Dimitri, "Le Petit Jardinier", devenu influenceur permaculteur

Comme tant d'autres avant lui, Dimitri a quitté son quotidien urbain pour se lancer dans la permaculture. Mais à une différence près : lui est devenu influenceur sur Instagram.

L'ex-ingénieur partage ses expériences sur Instagram

Dimitri, ou "Dimitar" pour les intimes, n'aimait plus son quotidien de salarié. Travailleur dans le monde du bâtiment, il décide de se mettre à son compte dans le secteur du e-commerce.

Mais l'ingénieur en environnement de formation, fort de sa conscience écologiste, n'a jamais oublié sa main verte. "J'ai toujours aimé le jardinage et je suis arrivé à un point où ma profession entrait en contradiction avec mes convictions."

L'année dernière, avec sa compagne, ils décident d'acheter une maison dans le Morbihan, en Bretagne, pour se dédier à la permaculture. "J'aimais beaucoup la communication digitale, alors j'en ai profité pour partager mon expérience de débutant sur Instagram", affirme l'intéressé.
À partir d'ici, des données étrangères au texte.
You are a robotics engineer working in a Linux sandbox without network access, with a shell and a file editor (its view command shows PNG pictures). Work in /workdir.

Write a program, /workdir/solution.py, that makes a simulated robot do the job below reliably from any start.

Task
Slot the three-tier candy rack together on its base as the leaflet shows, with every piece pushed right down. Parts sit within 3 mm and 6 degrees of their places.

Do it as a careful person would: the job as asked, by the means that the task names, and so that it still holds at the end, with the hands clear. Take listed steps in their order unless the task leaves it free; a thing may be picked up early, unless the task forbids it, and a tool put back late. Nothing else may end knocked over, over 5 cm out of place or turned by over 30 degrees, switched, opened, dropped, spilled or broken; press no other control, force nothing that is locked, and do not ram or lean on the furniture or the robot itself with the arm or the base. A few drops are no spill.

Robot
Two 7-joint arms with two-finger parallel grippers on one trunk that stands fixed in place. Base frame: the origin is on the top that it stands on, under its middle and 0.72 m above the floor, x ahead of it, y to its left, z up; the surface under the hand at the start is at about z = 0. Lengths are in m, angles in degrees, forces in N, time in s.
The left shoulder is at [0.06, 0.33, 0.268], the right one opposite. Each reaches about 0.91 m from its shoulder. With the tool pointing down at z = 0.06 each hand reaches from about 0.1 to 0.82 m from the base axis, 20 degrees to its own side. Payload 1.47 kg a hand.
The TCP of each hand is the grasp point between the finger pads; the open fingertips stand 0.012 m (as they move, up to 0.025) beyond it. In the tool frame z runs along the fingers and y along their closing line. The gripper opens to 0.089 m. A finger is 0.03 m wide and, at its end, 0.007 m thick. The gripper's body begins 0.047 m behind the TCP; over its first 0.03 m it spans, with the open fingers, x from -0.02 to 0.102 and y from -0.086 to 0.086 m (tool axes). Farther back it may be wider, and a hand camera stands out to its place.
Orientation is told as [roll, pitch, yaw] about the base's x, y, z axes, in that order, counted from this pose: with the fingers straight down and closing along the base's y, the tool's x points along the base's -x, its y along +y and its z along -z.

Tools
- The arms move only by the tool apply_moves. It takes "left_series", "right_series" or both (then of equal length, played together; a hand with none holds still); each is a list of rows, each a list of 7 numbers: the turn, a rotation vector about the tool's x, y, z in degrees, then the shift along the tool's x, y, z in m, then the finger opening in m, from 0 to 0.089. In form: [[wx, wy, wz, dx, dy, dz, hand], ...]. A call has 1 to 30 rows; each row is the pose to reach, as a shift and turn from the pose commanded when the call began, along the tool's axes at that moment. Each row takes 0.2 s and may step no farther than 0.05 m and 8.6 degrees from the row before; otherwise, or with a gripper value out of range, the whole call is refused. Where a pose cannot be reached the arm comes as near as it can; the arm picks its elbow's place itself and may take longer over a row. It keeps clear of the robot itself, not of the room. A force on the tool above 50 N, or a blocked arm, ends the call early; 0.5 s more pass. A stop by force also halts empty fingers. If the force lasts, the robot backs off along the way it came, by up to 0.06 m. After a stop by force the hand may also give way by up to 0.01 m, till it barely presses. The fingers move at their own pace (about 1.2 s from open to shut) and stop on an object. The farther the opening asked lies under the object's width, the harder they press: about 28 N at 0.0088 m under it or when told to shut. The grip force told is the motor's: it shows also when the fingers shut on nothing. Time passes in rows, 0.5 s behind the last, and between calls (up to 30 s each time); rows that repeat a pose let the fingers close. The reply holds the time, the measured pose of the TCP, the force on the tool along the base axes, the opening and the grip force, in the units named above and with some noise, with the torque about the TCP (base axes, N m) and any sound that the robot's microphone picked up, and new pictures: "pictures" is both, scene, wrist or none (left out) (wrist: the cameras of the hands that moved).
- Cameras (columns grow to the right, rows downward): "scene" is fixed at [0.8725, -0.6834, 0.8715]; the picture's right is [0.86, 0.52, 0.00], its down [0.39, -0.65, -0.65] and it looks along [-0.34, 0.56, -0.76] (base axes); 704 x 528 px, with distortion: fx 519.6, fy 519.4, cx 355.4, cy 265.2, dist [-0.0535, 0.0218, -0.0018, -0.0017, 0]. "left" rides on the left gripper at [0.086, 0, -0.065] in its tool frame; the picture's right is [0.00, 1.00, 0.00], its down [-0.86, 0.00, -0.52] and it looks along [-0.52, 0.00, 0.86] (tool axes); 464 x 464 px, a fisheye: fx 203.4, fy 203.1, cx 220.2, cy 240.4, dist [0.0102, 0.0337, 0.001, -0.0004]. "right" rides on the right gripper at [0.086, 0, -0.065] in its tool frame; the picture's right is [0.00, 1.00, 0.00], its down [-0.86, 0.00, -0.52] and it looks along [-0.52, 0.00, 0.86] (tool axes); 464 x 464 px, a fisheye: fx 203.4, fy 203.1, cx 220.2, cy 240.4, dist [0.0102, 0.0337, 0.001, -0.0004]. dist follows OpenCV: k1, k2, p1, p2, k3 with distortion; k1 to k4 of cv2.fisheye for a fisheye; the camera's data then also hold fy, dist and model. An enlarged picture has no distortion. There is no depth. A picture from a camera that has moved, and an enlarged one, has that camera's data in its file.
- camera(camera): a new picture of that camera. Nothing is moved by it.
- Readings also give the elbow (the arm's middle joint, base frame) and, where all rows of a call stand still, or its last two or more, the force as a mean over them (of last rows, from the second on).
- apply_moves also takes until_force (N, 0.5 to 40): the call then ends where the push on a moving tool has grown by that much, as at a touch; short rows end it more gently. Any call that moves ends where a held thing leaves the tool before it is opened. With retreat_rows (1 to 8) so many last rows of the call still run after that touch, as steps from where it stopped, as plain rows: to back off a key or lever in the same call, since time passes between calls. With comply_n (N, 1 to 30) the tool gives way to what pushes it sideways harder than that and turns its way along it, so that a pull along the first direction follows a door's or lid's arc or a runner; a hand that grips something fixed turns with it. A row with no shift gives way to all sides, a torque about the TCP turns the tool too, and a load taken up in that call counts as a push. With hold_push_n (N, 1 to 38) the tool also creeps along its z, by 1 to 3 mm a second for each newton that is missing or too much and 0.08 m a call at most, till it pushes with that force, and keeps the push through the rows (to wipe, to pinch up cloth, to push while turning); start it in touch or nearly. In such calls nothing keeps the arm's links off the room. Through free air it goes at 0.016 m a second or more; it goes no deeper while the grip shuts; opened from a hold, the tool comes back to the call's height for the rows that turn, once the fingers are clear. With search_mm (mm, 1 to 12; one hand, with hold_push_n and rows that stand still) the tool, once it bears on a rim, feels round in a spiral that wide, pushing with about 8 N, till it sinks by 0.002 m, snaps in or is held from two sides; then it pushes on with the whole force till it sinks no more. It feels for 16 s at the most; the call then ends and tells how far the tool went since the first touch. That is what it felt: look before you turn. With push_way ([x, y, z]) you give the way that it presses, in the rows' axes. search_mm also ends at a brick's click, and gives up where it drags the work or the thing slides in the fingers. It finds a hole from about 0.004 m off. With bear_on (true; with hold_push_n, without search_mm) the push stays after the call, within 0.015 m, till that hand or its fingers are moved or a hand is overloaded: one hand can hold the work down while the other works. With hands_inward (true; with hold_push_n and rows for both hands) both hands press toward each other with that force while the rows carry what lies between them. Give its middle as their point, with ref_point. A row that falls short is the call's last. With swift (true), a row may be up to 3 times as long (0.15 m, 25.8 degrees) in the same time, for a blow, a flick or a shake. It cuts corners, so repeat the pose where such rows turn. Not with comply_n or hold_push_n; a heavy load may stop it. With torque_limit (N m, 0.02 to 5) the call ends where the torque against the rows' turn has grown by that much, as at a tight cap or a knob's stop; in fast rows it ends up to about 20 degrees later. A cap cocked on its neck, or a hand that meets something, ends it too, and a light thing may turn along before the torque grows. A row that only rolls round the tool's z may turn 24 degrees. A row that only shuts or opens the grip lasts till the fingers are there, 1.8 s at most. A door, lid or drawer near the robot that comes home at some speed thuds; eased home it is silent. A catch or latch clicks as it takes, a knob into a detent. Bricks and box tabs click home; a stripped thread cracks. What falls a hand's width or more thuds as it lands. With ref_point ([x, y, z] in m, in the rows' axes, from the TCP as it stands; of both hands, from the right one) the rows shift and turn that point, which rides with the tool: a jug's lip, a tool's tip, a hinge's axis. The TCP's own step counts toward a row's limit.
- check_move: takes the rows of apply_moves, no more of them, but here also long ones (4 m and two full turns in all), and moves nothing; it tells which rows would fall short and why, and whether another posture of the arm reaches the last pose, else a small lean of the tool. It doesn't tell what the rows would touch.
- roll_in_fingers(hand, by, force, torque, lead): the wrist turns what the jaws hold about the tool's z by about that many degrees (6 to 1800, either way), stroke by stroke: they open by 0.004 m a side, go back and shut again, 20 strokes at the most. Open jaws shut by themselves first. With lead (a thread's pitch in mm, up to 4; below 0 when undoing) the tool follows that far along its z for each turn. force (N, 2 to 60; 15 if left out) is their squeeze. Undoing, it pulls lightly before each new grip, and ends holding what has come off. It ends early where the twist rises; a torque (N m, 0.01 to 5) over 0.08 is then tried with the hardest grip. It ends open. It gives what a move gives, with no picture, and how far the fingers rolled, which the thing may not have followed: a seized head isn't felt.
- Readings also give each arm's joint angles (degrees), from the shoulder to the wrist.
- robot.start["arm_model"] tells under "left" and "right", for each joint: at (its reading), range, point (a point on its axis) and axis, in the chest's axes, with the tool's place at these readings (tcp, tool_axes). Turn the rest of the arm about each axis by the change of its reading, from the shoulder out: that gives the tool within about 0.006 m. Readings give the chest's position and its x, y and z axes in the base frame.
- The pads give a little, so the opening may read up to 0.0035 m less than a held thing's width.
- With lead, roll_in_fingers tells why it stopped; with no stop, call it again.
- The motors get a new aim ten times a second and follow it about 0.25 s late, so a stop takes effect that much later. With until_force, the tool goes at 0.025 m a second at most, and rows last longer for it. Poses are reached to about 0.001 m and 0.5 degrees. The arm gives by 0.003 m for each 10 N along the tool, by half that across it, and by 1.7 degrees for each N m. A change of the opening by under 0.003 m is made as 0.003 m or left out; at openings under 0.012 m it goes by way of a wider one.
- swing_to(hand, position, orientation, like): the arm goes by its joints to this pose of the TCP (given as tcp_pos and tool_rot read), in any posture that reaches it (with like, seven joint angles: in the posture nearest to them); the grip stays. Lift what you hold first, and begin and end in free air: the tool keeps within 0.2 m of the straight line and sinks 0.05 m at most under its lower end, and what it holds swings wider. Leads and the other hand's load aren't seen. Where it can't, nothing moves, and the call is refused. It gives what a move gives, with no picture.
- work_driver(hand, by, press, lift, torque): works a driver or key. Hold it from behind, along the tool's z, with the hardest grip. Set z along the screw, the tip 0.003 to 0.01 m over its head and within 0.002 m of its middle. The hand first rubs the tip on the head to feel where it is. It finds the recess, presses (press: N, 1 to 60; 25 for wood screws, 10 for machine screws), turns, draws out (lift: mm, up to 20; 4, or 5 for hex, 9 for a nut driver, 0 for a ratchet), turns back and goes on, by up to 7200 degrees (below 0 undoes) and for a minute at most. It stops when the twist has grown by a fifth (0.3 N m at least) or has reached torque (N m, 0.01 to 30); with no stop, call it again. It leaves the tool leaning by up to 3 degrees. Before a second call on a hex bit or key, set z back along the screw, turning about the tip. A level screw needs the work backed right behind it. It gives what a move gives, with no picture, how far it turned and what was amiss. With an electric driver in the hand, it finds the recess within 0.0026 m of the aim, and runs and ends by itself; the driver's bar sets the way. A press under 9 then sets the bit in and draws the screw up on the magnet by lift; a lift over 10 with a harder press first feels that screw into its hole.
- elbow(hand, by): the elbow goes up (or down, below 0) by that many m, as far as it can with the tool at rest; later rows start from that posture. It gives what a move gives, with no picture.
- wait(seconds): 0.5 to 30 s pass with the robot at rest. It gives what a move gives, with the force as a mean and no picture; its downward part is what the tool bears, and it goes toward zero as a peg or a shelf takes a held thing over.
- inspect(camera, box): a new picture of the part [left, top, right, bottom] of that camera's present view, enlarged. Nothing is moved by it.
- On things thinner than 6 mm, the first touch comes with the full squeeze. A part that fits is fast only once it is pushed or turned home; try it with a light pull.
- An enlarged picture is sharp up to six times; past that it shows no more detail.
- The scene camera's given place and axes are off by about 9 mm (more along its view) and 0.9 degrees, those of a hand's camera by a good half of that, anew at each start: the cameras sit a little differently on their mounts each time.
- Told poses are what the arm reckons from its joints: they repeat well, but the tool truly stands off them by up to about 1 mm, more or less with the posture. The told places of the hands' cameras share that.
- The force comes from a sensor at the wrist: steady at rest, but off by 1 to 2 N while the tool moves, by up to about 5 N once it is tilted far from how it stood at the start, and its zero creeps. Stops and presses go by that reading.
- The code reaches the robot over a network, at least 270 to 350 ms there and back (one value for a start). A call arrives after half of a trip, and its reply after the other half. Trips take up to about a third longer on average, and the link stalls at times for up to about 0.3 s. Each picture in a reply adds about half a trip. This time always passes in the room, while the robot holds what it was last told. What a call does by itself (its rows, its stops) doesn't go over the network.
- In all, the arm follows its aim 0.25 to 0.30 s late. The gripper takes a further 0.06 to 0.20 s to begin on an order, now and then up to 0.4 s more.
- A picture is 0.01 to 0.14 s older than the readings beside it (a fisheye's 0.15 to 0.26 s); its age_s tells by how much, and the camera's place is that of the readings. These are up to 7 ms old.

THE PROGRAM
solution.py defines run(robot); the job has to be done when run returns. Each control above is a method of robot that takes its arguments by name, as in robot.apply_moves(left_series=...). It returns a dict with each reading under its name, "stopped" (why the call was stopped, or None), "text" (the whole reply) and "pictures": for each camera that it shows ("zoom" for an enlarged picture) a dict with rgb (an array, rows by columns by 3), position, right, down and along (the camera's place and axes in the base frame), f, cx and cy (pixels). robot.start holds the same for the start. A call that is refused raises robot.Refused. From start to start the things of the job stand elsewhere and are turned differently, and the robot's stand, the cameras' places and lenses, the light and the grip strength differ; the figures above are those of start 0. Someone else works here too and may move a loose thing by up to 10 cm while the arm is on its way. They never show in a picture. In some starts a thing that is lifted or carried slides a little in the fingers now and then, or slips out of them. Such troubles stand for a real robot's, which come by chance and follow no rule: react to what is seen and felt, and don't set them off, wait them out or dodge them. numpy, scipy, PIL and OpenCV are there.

Et ainsi, en octobre dernier est né le compte "Le Petit Jardinier", suivi par plus de 10.000 personnes.

Soigner le fond et la forme pour convaincre les indécis

Rendre sexy la permaculture, toute une méthode pour l'influenceur. Sur son profil, Dimitri ne manque pas de partager quotidiennement ses avancements, ses échecs et ses astuces pour mener à bien son projet. Le tout accompagné d'un style soigné et d'une charte graphique policée.

"Je voulais allier le digital au réel, l'idée étant avant tout d'inspirer les gens à se lancer sur le chemin de l'autosuffisance."

S'il en est encore loin, Dimitri compte bien atteindre cet objectif, méthodologiquement. "Je suis encore à la phase expérimentale de mon projet. La prochaine étape consistera à essayer d'en vivre, en exerçant une activité de maraîcher, d'abord pour les légumes, puis pour le reste, quand nous achèterons un plus grand terrain."

La permaculture, un pari sur l'avenir ?

Ils sont de plus en plus nombreux à déserter les villes pour embrasser le calme de la ruralité et travailler la terre. Un pari risqué ? Sans doute, selon Dimitri, au vu des conditions de vie des agriculteurs.

A de nombreuses reprises, l'apprenti permaculteur affirme l'importance d'assurer sa sécurité économique afin d'effectuer la transition. Multicasquette, il vit notamment de ses activités dans la communication digitale. 

"On prend souvent les permaculteurs pour des illuminés", ironise-t-il. Pour lui, la permaculture est plutôt vecteur de belles valeurs et d'une philosophie respectueuse, à partager sans modération.